これまで心の中でのみ愛でていたが、調子にのって言いすぎた。
「悪い、これからは気をつける」
「え? あ、違うって! えと、人に言われるのは嫌だけど、ひー兄なら別にいいよ」
「……そ、そうか?」
「うん。だってさ、褒められてるみたい?」
事実として褒めている。
「好きって言われてるみたいだし」
同義語である。
「ひー兄、俺のことめちゃくちゃ好きだもんね?」
その小生意気な問いに、内心焦った。こんな公衆の面前で煽られてたまるか。親父さんのメールを思い出し、体内の温度を冷却させる。
「お前もだろ?」
「うん! へへ」
満足そうに頷くと、紺は猫のように俺の腕に顔をくっつけてきた。正確にはイルカの頭がぶつかっているだけなのだが。
「これ恥ずかしいけどいいね」
「……だろう?」
「大切にするね」
?
「クリスマスプレゼントでしょ?」
イルカがいっぱいになっちゃった、とか。被って外へは出られないけど、家の中で大切にするね。と、紺がとんでもない勘違いを始めた。

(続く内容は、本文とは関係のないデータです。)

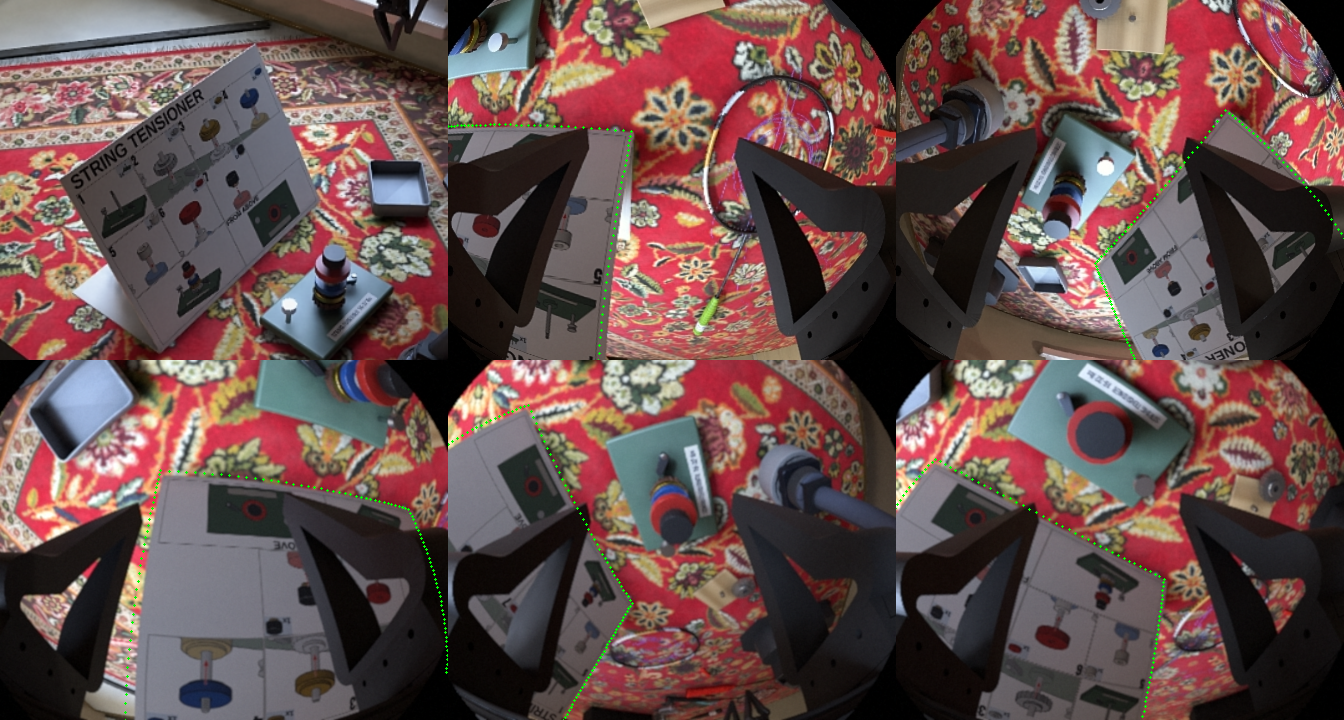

「ま、待て待て。なわけねーだろ? そんなふざけた帽子がプレゼントのわけあるか」
「え、そう、なの?」
大体、それではあの抱き枕に負ける。寝る度に抱かれるイルカと、部屋に飾られて終わりのイルカでは話にならない。
「いいか、あんなイルカよりもっといいものプレゼントしてやる」
悔しさのあまり堂々と言ってしまったが、実はまだ何の案もない。紺の視線を痛いほど浴びつつ、胸を張り続けた。
さて、困ったな。
しかしその後、ベルーガのおかげである閃きを得た。